Thursday, 2 October 2008

FULL METAL WHACKIT


I've a conker that's been in my family for generations. It's been handed down from father to son since 1862 and I'm the present custodian. Withered by age and cracked by battle when passed to me as a proud 2,379er, I took it upon myself to retire the conker from active service.
The conker (Mortal Konker we named it) was on its last string when I performed necessary surgery which was vital if I was to keep the family tradition of 'pass the conker' going. I took a frail and weak conker and entombed it in an impregnable protective casing. This is the Dalek of all conkers but how did I pimp my conker? Well...
  • Delicately, the rotting inners were ripped out of it and replaced with industrial strength modelling clay.
  • 9 feet of sellotape was wound tightly round it's new buffed up body.
  • Within the sellotape layers of foam were placed to cushion mighty blows from challenging conkers.

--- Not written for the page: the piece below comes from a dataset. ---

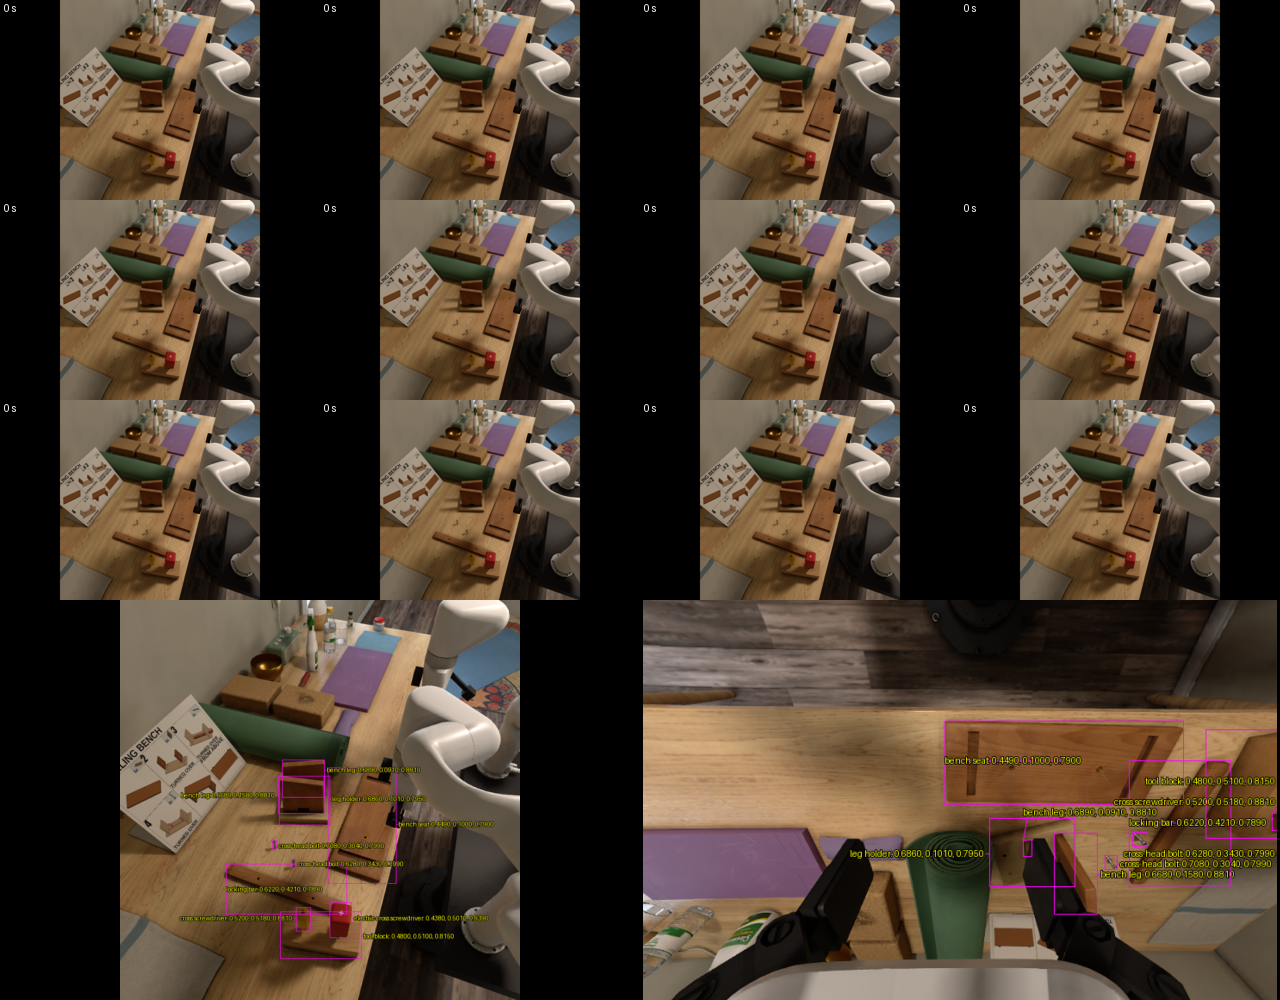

  • A metal cap that keeps my toilet seat in place was removed, washed and bleached and washed again and placed on the topside surface of Mortal Konker to protect it from mighty blows from challenging conkers. My toilet seat was now rendered useless.
  • But it ain't all defence, Chester! Five small protrudencies have been strategically placed around Mortal Konker's circumference to rain mighty blows down on challenging conkers.
  • And all this is secured in place by a red rubber band kindly donated by Steve, my postman and 2 more feet of sellotape.
So the family tradition of 'pass the conker' will continue for several more generations yet, but the other family tradition of 'pass the toilet seat' ends with me.